Carlene O'Garro, founder of Delectable Desires Pastries in West Roxbury, Massachusetts, was the first recipient of a Brewing the American Dream loan and has developed a close working relationship with Koch and his team. She said she's gone to two or three speed coaching sessions in each of the past six years, attending in search of advice for issues like whether or not to take a business opportunity or how to deal with a problematic employee.

O'Garro said the defining characteristics of Koch are that he's "very casual, very open, and gets straight to the point," and that this is also the vibe of the coaching sessions.

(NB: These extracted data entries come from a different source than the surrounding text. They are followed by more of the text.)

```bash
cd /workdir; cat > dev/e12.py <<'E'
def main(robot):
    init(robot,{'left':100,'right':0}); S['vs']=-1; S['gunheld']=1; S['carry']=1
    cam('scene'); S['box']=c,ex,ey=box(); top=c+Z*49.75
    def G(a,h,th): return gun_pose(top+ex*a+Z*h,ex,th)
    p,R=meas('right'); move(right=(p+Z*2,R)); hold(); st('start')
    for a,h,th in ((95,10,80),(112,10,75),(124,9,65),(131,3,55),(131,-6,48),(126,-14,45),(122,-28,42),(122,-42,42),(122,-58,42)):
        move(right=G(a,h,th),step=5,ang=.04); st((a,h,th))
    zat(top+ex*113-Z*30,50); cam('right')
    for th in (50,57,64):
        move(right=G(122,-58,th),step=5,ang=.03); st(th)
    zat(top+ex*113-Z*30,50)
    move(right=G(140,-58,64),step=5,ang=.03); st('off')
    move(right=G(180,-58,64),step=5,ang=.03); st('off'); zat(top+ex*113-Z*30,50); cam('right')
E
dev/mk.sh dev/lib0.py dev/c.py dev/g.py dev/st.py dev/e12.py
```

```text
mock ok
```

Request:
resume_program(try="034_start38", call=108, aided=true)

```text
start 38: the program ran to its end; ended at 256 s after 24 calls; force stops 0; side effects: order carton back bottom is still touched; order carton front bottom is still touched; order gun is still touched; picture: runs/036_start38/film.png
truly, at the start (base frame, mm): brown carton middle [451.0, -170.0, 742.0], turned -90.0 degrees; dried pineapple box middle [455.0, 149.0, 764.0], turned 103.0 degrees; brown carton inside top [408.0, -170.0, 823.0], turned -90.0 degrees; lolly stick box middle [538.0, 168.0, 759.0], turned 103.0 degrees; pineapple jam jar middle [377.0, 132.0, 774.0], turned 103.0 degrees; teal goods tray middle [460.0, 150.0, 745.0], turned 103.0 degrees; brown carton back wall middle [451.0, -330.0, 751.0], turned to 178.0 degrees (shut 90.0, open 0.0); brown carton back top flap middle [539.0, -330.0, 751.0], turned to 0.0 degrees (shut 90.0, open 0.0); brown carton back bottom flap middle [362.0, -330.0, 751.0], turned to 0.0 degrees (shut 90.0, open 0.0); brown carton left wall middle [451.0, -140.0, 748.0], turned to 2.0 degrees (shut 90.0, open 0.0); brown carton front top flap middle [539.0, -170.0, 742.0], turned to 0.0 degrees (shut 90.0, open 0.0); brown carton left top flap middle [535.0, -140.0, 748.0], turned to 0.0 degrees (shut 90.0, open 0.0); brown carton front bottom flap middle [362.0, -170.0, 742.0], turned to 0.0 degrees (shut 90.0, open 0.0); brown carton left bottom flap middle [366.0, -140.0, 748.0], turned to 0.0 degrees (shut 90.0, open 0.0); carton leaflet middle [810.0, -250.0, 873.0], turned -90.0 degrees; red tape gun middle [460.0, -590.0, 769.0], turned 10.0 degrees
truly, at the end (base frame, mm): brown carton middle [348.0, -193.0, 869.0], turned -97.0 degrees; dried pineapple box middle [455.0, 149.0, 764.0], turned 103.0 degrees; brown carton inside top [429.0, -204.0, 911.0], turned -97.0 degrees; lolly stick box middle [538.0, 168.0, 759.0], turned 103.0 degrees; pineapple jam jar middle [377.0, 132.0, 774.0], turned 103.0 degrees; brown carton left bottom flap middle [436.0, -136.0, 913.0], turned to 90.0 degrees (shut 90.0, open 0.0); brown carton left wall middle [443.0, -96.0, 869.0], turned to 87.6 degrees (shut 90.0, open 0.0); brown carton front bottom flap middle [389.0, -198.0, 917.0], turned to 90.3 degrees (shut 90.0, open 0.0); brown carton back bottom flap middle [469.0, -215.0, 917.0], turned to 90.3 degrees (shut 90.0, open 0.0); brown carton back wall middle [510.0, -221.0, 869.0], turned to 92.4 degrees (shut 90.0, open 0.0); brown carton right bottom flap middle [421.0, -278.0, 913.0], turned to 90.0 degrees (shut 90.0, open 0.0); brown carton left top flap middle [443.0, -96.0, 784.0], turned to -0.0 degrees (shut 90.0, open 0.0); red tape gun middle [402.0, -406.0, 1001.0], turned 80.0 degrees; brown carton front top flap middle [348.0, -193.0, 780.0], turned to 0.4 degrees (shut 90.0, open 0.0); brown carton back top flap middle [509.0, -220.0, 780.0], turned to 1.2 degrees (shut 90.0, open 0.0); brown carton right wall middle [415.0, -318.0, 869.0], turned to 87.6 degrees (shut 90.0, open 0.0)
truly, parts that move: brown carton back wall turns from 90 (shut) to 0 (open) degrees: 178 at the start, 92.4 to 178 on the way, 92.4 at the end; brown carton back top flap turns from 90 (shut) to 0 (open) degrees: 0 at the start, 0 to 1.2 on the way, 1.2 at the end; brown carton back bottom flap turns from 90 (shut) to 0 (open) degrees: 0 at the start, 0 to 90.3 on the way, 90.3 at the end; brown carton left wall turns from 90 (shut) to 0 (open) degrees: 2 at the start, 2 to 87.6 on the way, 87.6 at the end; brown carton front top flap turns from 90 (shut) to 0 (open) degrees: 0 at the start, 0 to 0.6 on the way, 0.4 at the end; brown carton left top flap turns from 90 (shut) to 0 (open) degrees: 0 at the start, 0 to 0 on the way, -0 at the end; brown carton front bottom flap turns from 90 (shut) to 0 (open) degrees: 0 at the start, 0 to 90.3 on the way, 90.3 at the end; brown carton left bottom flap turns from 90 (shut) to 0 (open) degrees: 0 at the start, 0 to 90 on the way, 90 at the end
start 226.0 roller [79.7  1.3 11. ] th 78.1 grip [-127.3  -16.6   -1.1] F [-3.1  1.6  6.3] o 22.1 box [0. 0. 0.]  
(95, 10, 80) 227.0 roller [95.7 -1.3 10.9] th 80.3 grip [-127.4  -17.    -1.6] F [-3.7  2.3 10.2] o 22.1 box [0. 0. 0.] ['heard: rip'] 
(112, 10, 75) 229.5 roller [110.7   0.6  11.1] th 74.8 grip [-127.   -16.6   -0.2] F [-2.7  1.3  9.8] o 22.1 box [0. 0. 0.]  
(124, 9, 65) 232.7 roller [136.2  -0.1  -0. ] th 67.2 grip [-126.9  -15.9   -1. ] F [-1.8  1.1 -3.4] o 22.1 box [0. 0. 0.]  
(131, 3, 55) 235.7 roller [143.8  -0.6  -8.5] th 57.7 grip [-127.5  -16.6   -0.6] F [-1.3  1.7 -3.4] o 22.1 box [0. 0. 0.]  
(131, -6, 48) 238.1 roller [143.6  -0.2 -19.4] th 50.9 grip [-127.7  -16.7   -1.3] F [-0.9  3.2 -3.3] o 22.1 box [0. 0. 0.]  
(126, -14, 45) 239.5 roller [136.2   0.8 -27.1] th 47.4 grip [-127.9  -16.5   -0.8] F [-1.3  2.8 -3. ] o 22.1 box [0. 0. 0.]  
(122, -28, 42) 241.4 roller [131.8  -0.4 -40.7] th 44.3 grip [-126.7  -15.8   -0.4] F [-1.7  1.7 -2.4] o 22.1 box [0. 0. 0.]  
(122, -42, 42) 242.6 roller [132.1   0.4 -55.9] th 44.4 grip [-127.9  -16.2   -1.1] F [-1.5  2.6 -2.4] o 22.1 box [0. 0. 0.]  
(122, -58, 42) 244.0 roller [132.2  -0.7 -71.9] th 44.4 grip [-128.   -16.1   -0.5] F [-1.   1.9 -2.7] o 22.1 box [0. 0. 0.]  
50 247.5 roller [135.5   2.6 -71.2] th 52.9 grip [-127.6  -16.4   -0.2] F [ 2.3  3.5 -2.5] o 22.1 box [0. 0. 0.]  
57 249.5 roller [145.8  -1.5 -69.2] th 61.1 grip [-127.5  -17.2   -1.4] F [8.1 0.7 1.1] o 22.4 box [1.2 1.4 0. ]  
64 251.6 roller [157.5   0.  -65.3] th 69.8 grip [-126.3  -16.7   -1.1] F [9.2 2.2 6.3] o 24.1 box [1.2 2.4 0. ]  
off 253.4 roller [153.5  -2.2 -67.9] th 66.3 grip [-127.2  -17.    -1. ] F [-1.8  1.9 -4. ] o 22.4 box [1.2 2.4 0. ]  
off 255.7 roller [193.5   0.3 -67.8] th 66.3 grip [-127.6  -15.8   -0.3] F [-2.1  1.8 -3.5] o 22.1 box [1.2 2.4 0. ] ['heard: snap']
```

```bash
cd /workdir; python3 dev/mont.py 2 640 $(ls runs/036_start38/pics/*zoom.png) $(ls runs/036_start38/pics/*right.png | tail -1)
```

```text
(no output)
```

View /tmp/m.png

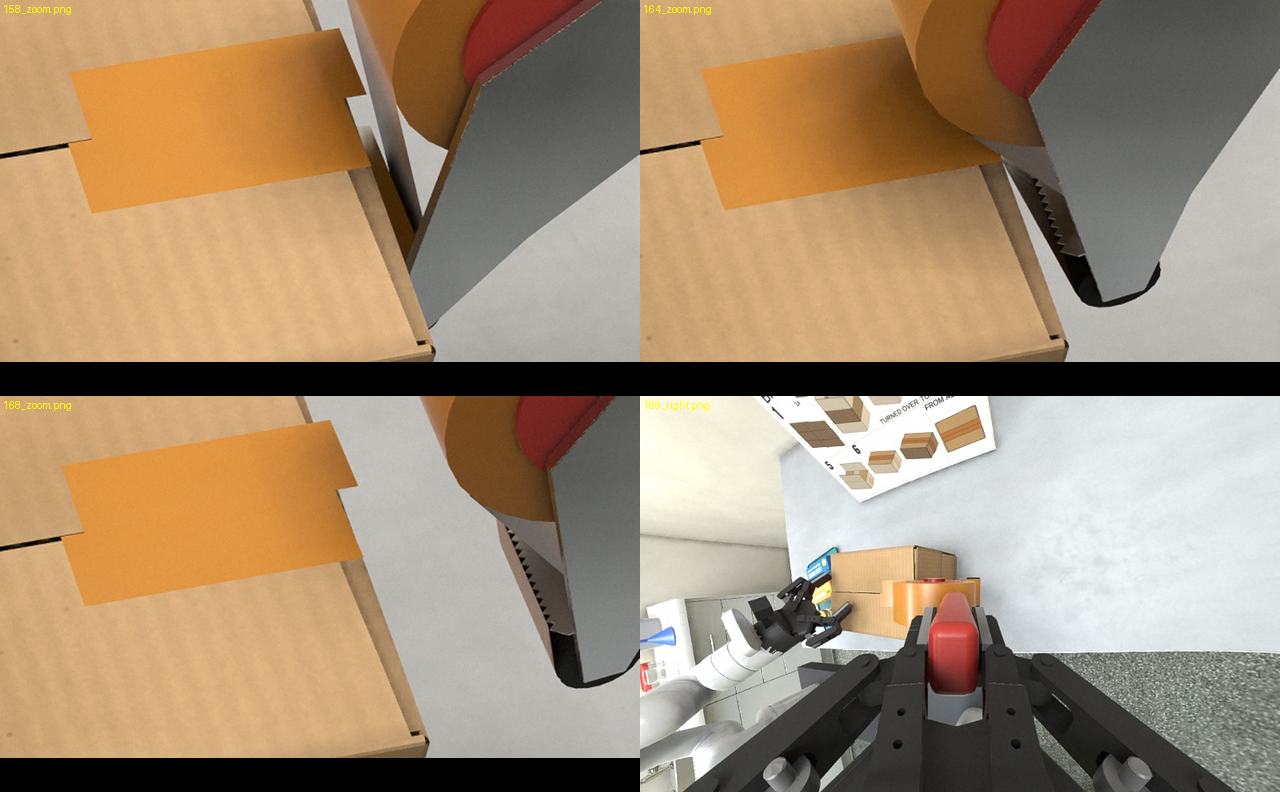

She also noted that the coaches give very specific advice and make themselves available to any entrepreneur they meet.

Marta Jankowska, cofounder of San Diego microbrewery ChuckAlek, was the latest recipient of the annual "Experienceship" mentorship program for brewers in the Brewing the American Dream program, and said that Koch's coaching style surprised her.

"I can't believe how quickly he got to the heart of the problem," she said. "Within 10 minutes he said, 'These three things are your problems, and here's how you'll solve them.'"


Through Brewing the American Dream, the Boston Beer Company has coached more than 4,000 entrepreneurs since 2008, and in partnership with its microlending partner, Accion, has made about 400 loans totaling $4 million, at a repayment rate of 98.1%.

Koch said that unlike painting a community center, it's a project that gives him fulfillment and establishes his company as a leader in the craft brewing industry.

"We discovered that 20 minutes of solid advice can take people from zero to 80% or 90% of where they need to be in a particular area," Koch said. "And that's plenty good."